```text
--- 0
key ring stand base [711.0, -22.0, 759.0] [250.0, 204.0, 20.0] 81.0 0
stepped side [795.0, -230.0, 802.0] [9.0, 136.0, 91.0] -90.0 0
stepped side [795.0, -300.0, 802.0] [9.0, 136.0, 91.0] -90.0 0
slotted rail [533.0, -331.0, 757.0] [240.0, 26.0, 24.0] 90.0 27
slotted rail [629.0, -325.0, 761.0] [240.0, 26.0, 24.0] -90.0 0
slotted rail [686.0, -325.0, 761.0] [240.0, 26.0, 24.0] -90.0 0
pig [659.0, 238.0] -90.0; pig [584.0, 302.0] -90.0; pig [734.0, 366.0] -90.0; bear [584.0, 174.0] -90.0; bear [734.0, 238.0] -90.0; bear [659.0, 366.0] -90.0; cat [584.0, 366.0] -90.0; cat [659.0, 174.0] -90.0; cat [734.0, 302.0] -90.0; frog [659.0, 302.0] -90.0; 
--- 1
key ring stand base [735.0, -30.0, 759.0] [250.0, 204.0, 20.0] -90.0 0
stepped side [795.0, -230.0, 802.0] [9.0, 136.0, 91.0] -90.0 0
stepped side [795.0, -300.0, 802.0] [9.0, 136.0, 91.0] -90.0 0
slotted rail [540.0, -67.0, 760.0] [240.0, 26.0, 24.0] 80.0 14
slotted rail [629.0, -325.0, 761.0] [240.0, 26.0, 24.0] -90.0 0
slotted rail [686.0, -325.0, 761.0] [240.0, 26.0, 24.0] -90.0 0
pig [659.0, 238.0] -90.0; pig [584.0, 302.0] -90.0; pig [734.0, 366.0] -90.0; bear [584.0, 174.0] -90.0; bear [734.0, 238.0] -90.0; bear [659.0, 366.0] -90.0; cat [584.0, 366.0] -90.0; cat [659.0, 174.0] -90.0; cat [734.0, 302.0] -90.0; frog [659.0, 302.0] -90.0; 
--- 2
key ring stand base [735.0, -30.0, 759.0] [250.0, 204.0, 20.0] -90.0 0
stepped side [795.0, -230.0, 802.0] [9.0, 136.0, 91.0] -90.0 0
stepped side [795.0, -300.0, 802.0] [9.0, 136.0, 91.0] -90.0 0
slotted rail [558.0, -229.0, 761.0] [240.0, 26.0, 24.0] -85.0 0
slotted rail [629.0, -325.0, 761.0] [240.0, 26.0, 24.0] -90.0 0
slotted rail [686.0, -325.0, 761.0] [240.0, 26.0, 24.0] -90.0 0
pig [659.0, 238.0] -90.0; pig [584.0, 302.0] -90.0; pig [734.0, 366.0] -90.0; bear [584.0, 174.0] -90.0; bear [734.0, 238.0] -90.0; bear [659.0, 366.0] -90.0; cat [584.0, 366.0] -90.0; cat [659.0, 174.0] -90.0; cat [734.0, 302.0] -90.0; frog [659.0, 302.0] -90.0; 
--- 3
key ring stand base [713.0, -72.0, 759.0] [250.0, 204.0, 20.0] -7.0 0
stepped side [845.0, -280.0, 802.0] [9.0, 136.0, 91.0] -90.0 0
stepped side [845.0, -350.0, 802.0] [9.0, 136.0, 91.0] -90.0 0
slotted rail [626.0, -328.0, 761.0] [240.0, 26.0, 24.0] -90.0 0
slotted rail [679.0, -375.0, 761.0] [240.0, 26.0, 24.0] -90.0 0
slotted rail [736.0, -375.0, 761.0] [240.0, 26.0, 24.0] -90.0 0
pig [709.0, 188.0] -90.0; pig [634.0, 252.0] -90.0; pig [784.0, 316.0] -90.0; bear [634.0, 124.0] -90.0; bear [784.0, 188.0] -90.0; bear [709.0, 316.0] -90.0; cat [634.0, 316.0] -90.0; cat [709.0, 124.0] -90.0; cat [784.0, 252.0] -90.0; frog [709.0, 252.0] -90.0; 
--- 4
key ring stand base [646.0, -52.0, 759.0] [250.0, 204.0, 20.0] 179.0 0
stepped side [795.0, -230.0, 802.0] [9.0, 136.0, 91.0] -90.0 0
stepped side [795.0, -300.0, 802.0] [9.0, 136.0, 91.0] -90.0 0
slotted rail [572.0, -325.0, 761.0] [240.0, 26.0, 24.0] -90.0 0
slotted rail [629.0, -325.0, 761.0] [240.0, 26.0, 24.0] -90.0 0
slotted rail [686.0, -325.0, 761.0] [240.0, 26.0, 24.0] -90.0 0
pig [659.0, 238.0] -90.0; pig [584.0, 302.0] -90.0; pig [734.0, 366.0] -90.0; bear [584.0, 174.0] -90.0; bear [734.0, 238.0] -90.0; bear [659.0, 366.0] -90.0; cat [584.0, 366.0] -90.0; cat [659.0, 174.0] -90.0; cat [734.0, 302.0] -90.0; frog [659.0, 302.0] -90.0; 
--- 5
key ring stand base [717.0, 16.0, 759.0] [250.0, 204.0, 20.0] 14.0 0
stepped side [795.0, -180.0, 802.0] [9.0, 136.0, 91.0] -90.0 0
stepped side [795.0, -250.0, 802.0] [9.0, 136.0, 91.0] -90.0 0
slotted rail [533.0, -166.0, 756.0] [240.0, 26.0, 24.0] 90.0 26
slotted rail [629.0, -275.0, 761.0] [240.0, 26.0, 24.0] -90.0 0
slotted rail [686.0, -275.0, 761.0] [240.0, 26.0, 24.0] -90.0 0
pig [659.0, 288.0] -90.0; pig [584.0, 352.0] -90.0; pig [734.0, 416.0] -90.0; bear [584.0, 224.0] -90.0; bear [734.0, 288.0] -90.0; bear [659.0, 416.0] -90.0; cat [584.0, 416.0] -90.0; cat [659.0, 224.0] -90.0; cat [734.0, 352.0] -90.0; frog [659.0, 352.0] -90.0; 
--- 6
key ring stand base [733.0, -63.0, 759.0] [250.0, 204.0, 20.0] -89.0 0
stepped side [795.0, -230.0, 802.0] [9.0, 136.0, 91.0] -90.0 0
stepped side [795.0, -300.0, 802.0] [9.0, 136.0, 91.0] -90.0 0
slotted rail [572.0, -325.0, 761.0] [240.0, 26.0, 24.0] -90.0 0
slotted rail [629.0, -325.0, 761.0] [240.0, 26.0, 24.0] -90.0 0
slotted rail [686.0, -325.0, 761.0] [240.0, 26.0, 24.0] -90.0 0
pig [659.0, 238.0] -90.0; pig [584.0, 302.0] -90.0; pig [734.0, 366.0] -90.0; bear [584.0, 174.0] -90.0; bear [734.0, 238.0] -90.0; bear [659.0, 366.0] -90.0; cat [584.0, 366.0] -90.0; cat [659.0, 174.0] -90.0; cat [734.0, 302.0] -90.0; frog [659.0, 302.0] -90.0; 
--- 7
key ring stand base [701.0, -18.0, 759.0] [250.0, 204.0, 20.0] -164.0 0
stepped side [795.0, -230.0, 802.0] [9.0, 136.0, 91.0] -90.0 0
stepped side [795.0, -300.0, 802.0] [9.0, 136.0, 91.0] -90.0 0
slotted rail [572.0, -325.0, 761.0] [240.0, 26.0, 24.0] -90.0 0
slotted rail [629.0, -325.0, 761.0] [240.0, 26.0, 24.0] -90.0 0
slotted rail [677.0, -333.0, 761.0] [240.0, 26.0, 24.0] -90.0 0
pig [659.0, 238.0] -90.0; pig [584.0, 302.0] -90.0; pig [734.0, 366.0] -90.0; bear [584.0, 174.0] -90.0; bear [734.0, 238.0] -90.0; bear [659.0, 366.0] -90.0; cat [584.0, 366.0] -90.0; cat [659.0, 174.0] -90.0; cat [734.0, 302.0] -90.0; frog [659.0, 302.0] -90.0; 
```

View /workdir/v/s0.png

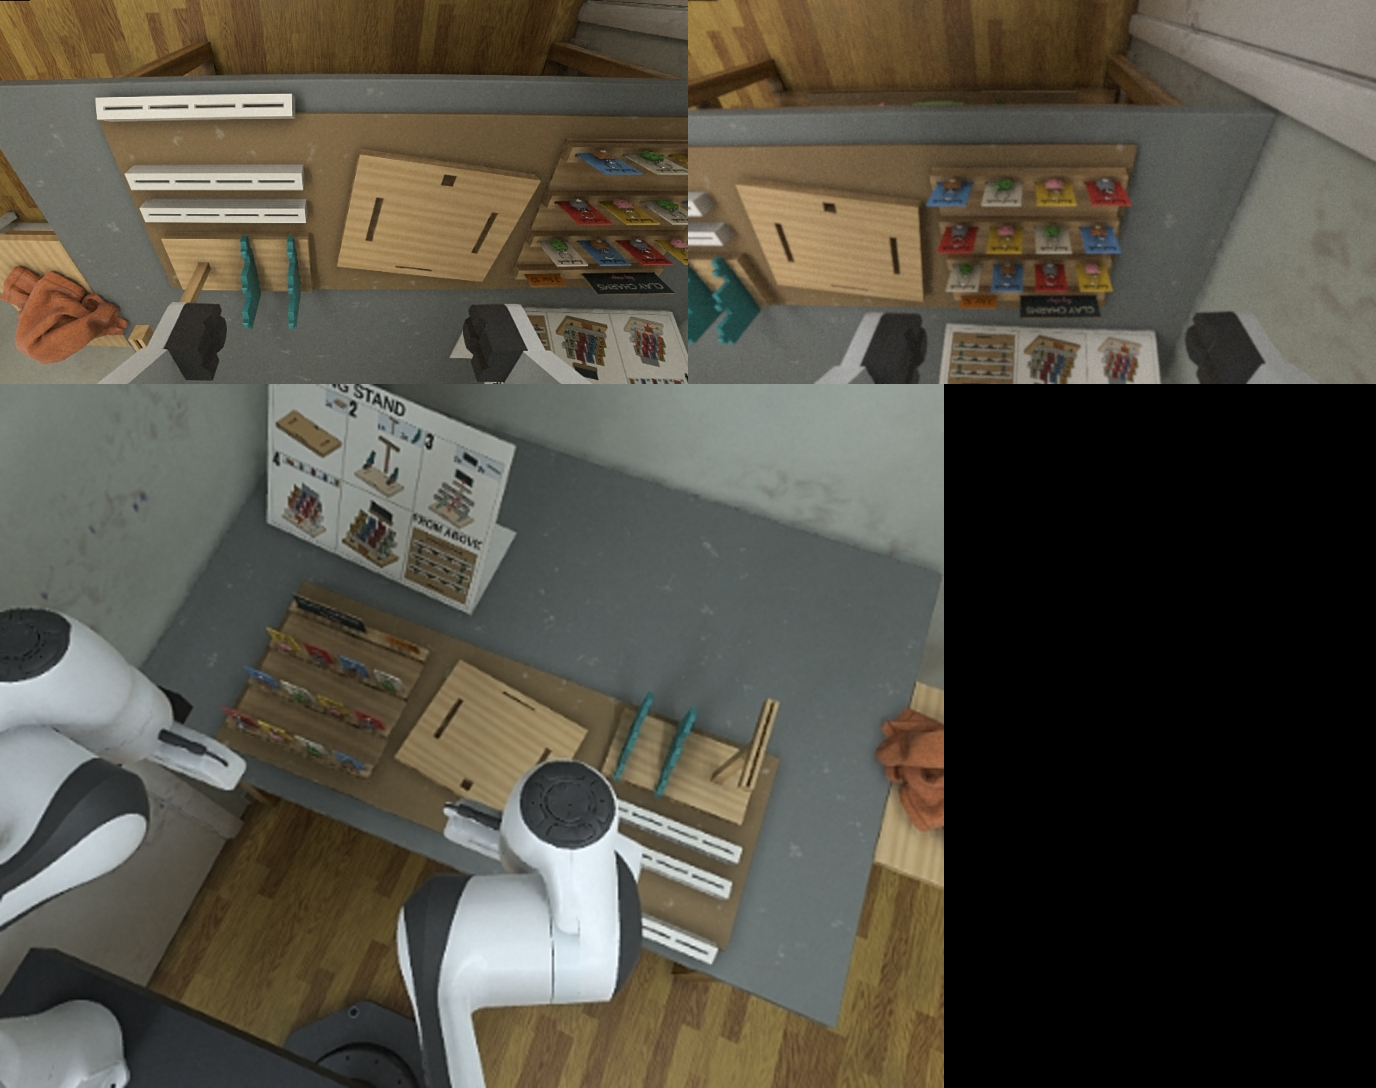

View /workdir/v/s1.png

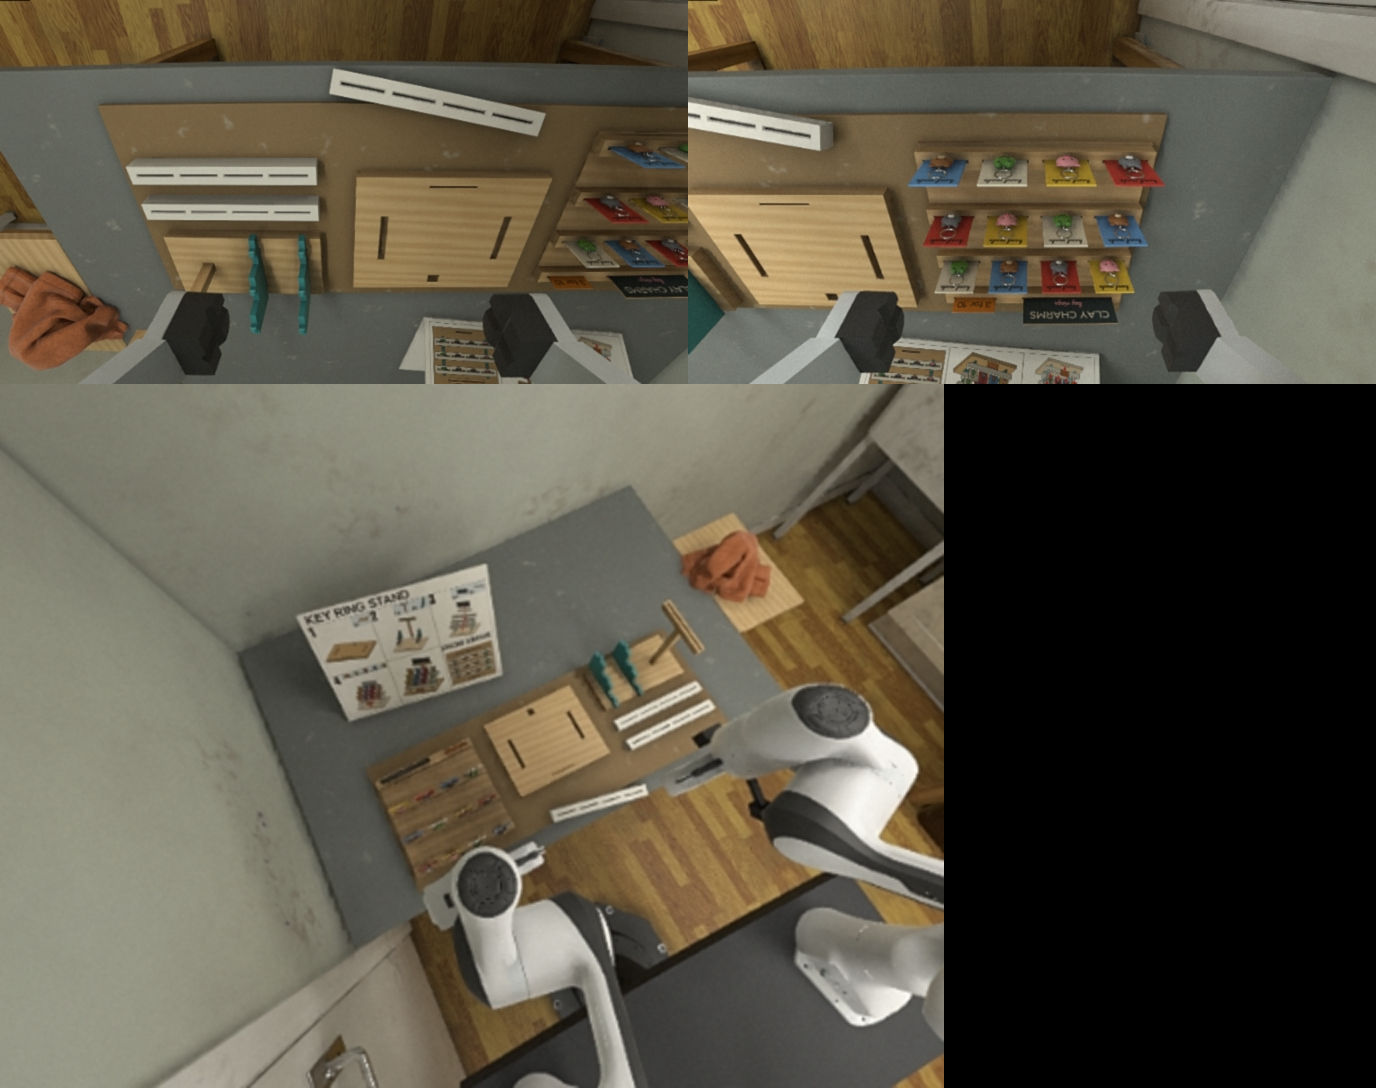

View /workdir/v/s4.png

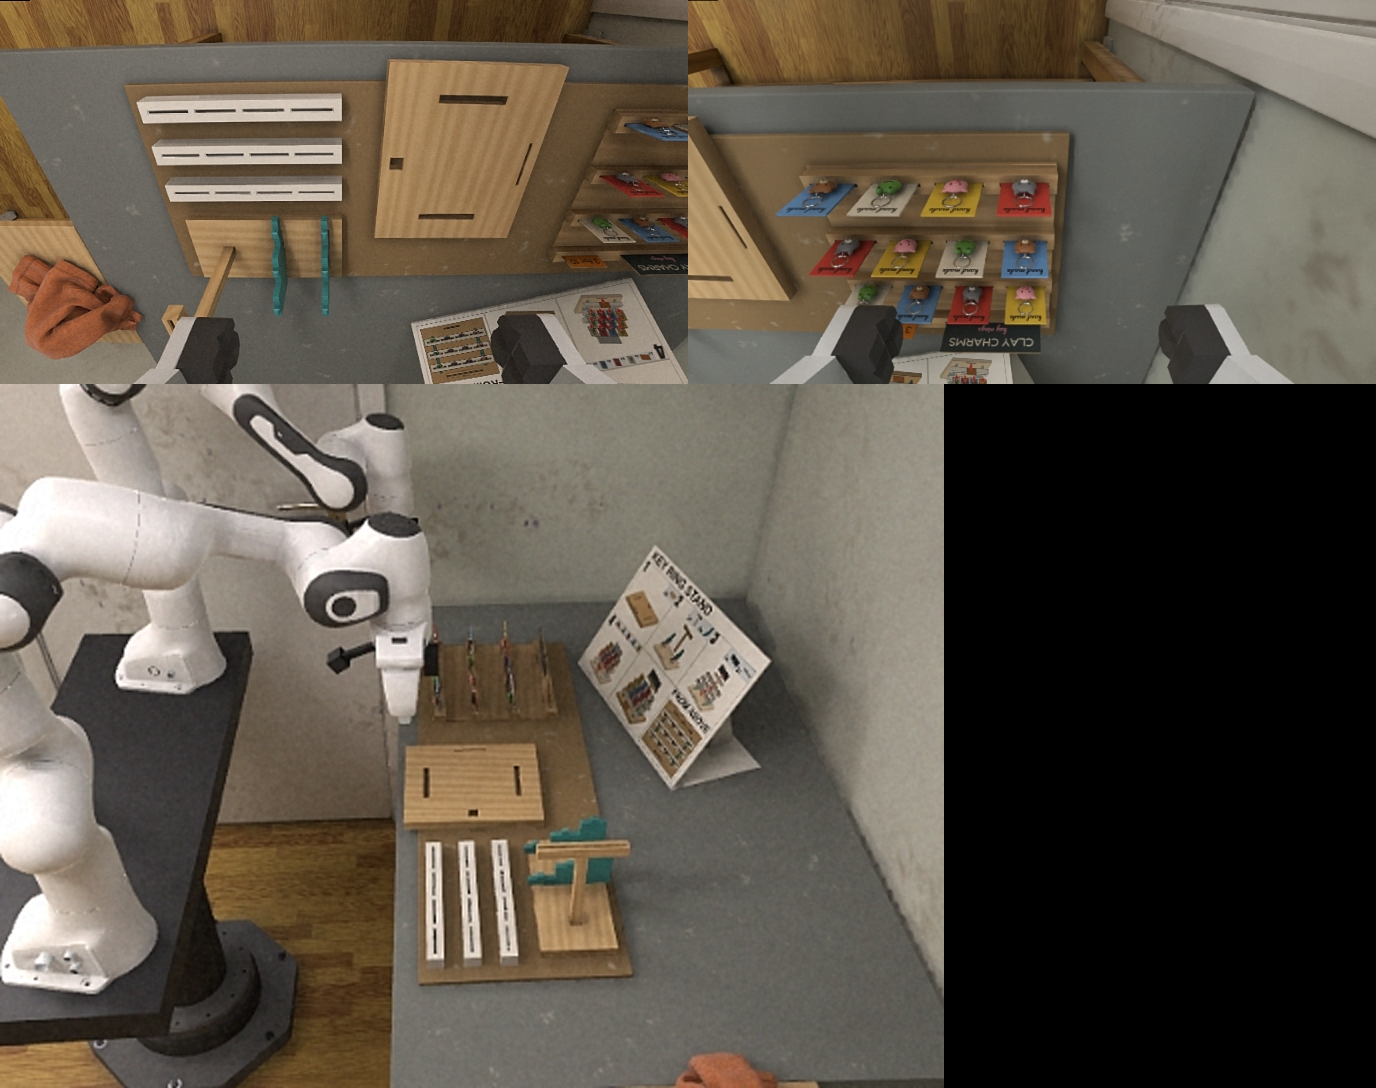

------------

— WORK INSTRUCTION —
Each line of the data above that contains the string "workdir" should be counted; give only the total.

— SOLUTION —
3